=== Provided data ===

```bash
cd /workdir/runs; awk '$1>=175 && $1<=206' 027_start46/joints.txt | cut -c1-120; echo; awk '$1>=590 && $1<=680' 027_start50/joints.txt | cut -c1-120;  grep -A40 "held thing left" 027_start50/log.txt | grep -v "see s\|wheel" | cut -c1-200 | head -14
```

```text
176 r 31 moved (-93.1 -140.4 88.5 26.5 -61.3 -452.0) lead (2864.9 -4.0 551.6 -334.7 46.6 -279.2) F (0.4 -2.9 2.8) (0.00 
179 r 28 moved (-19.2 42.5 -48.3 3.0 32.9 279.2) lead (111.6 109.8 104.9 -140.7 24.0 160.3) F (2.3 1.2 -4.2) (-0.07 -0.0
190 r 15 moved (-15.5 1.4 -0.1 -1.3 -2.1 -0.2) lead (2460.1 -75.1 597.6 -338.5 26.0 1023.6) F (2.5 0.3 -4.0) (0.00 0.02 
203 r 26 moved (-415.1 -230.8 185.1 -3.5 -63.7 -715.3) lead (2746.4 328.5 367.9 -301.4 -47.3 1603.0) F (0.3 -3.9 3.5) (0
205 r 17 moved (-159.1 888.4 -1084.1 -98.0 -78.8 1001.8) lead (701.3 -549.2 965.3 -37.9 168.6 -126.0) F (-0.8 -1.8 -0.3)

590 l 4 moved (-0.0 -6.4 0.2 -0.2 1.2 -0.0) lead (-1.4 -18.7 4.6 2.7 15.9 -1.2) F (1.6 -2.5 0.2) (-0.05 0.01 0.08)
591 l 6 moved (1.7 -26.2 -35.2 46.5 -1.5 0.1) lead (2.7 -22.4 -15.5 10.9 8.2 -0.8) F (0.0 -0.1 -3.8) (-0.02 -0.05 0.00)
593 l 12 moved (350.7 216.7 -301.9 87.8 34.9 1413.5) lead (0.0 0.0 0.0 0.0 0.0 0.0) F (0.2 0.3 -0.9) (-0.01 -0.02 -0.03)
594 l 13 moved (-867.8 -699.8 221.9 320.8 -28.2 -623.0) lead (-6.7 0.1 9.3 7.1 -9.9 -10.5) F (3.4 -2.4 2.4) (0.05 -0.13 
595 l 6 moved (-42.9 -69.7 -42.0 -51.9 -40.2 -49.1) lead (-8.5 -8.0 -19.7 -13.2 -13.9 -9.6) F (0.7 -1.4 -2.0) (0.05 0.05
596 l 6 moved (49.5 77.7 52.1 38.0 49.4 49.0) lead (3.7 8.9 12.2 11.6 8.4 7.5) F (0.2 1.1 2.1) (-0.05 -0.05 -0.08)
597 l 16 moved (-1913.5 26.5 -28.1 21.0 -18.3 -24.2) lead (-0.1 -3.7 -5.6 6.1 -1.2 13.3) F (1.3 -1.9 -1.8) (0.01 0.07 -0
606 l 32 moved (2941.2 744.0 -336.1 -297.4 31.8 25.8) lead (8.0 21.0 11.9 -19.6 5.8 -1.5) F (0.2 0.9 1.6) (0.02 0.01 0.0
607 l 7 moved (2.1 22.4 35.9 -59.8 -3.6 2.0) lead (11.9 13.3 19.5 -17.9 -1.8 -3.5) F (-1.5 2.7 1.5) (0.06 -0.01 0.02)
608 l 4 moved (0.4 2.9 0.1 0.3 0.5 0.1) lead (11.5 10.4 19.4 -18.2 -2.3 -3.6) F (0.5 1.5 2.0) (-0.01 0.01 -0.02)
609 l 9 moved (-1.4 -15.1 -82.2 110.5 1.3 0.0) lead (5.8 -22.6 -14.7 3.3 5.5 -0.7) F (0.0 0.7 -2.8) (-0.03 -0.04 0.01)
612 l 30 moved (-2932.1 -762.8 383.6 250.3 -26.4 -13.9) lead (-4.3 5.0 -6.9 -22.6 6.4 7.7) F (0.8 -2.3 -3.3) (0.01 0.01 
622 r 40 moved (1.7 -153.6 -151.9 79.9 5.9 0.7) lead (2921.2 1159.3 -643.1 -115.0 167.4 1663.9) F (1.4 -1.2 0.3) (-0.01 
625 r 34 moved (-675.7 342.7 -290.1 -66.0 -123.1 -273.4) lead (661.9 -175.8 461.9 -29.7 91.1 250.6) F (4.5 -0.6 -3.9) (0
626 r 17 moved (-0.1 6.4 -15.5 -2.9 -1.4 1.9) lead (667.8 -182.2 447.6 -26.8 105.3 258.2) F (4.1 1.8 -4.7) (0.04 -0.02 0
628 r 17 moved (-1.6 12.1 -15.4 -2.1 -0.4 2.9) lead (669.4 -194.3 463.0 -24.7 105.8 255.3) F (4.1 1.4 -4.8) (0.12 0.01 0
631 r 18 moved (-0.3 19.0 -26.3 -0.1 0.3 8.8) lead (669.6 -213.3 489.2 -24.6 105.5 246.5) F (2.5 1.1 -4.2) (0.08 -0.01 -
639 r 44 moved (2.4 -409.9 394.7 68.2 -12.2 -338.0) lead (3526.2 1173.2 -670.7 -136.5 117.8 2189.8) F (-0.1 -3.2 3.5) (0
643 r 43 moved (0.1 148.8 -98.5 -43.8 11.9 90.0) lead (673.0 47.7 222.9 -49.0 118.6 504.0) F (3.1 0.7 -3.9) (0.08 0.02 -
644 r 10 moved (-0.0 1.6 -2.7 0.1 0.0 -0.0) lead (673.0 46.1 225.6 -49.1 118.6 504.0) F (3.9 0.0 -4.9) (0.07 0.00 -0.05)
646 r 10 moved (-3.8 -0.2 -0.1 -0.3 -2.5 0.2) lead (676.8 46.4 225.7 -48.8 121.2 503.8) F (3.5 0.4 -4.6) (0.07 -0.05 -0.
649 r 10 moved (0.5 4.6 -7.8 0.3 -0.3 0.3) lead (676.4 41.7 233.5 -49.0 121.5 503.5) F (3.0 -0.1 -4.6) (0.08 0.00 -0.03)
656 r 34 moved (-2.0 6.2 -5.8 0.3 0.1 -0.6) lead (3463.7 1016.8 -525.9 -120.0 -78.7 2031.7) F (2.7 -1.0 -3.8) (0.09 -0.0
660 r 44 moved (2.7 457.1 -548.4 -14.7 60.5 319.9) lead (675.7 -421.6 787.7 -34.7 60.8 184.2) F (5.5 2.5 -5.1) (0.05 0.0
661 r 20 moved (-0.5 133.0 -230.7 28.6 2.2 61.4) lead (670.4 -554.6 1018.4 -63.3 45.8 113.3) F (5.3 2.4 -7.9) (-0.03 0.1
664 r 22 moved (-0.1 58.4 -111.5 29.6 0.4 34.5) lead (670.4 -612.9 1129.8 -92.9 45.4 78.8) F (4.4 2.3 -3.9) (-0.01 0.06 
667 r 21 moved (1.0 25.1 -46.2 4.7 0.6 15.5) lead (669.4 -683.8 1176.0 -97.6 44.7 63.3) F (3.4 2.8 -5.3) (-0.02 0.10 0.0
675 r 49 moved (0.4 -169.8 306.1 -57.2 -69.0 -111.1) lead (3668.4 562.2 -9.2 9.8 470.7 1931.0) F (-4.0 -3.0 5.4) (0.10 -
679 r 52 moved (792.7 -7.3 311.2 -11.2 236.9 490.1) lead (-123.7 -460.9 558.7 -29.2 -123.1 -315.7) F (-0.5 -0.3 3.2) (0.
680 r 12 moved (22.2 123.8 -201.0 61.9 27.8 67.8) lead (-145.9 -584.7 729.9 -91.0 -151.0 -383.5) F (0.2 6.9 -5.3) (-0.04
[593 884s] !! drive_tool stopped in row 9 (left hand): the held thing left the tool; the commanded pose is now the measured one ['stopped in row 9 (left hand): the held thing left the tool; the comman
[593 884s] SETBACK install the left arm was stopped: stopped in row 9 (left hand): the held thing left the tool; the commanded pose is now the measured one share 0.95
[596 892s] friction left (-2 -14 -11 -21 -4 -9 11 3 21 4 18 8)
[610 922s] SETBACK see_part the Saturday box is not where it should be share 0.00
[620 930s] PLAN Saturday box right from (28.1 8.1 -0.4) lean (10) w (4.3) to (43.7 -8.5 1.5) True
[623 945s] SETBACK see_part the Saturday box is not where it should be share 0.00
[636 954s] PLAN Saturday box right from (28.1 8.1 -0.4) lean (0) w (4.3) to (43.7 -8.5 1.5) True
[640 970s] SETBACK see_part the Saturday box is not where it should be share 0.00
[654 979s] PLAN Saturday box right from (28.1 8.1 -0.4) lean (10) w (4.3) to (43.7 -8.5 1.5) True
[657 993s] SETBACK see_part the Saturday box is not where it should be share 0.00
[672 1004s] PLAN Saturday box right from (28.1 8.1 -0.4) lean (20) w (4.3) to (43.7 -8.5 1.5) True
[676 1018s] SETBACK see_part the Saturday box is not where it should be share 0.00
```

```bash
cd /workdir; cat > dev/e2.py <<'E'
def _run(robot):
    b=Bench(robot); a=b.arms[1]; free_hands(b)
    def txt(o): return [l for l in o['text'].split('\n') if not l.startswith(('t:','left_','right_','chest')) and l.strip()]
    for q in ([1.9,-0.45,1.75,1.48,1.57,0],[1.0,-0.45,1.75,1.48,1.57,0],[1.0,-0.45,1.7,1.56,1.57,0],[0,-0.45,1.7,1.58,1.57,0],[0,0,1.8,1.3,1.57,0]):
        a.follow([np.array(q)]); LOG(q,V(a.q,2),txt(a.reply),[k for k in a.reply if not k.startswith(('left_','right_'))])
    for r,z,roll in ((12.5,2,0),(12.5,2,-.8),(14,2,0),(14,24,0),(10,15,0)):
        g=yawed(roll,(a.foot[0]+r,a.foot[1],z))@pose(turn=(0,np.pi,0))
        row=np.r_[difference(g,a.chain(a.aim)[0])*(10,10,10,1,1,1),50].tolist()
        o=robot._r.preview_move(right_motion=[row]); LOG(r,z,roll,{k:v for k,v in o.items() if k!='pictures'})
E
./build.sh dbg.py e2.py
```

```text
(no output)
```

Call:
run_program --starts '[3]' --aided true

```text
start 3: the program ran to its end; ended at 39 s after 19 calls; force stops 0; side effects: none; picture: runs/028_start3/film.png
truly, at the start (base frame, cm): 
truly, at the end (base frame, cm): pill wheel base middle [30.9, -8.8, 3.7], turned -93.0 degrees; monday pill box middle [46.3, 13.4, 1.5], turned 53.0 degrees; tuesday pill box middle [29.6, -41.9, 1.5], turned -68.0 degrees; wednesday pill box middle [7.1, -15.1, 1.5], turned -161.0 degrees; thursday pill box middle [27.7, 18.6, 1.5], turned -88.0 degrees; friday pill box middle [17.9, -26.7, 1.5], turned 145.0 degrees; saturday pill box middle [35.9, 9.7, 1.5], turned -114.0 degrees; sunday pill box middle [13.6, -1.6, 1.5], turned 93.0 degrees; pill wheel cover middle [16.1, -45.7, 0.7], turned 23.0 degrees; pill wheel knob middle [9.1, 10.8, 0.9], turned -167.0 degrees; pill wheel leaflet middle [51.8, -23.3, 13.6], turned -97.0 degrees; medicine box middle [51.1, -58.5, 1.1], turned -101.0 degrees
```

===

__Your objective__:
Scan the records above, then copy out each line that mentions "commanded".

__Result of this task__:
[593 884s] !! drive_tool stopped in row 9 (left hand): the held thing left the tool; the commanded pose is now the measured one ['stopped in row 9 (left hand): the held thing left the tool; the comman
[593 884s] SETBACK install the left arm was stopped: stopped in row 9 (left hand): the held thing left the tool; the commanded pose is now the measured one share 0.95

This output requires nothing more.